The hotel room was quiet without Russell. Cindy was not interested in television or the jacuzzi or any of the other fringe benefits that being a mistress brought. Cindy was getting increasingly restless, and though the suite was set up to be an oasis of luxury, which it had been that for her for five days now, suddenly it felt like everything was closing in on her, like the whole thing was a well-disguised trap. No matter where she went in the place the feeling wouldn’t leave, a feeling of panic, wondering what insanity she had led herself into now. What had she done.

She was going to have to go. She couldn’t continue like this. It was impossible to do so. It may have seemed the most obvious choice to continue down this merry path of bliss that she’d been living, but in her life, bliss was only a fairy tale, and she would rather deal with the harshest coldness of reality than to suffer the cruelty of illusion, to have it snatched from her and leave her begging for more like it always did. The darkest chapters of her life began softly, as soft as the satin sheets that surrounded her now: was the illusion worth dying for , as she had once before? And she knew that as she asked herself that question, the answer was no, that even in her worst despair in her flight, she had the knowledge that she had chosen to survive, and not hide in an illusion of love. For what was love anyway? And had she met it in just five days time? Another illusion. There was no illusion in a hard bed of concrete with only other smelly bodies and a crowded hating grate for warmth.
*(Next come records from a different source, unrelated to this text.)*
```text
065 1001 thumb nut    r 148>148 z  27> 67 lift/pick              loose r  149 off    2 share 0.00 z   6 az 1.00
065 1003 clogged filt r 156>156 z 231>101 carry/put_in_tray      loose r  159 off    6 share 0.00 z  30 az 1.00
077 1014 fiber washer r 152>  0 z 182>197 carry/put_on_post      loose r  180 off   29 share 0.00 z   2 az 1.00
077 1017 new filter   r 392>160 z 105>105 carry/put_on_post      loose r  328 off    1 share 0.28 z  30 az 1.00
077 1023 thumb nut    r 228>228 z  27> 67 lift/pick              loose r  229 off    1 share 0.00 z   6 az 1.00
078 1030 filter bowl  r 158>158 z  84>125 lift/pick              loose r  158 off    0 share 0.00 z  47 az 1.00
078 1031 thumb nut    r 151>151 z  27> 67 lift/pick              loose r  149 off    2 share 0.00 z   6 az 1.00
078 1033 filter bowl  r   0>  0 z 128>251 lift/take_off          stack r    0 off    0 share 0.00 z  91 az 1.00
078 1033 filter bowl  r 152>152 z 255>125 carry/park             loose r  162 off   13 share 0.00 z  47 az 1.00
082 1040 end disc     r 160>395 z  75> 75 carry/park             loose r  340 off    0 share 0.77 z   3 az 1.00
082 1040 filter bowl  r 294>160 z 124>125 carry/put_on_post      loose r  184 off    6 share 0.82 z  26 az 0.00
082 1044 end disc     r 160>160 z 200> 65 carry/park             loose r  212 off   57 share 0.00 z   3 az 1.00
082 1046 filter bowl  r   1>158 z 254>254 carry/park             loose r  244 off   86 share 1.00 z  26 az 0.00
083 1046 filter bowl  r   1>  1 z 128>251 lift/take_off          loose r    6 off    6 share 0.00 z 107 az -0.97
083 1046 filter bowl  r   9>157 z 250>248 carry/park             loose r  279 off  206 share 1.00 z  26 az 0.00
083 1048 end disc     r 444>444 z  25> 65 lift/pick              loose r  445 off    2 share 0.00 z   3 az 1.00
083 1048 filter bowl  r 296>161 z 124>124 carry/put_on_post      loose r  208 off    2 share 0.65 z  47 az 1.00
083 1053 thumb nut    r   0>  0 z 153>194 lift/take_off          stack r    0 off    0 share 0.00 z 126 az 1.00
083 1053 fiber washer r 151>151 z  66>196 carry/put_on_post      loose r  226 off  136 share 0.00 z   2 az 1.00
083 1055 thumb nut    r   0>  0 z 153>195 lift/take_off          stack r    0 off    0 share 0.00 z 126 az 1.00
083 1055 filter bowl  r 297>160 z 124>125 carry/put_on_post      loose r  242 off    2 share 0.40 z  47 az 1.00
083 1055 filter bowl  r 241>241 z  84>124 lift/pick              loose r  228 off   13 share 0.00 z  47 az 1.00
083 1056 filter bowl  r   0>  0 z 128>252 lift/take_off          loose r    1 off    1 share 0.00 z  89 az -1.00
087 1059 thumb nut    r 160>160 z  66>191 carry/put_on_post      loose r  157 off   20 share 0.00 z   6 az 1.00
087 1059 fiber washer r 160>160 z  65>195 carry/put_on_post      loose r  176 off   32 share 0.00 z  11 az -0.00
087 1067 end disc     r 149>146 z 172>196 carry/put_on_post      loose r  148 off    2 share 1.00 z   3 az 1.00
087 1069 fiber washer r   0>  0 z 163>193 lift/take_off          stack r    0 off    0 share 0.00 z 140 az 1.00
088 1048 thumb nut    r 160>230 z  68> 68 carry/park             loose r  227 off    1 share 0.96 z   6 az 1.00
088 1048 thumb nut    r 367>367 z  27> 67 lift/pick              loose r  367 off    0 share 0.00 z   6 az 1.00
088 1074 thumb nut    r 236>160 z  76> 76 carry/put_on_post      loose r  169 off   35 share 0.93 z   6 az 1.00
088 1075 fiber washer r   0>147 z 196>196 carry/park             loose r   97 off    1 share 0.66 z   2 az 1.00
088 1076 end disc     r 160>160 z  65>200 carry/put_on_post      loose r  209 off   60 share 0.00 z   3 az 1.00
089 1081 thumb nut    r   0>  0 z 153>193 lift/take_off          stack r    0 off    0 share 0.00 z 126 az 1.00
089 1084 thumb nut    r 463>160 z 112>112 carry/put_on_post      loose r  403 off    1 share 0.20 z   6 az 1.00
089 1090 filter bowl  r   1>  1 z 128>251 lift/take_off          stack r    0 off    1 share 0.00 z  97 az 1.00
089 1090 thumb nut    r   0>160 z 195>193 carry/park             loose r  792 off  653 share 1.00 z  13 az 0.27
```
She gathered the clothes that Russell had bought her on some of his solo sprees, stuff she would have never bought herself. They were too many, and not suited for the life she was about to embark on: expensive wool suits and leather clothing that would make her an instantaneous mugging victim as soon as she walked out the door. What was she going to do with this shit? Use it as a pillow? Maybe the leather would work if she ever wanted to start selling herself and being under the power of men again. But she wasn’t about to sink that low. The best she could think of was maybe the clothes could get her some decent drugs, seeing that they were new, then she could sell most for the drugs for money, leaving aside some for emergency fixes or reserves, and then she could get some food. She laughed at all this, even though it wasn’t funny. Here her lover thought he’d impress her with Ralph Lauren when he’d have scored more points with Chef Boyardee.

Quietly, as though leaving a place of sacred worship, she let herself out of the hotel. She didn’t leave a note. She didn’t look back. If she did, she’d waver. At least, she thought, as she headed back to the streets, if this was a wrong decision, it was her own. And it wasn’t the unknown. There, she’d lose herself.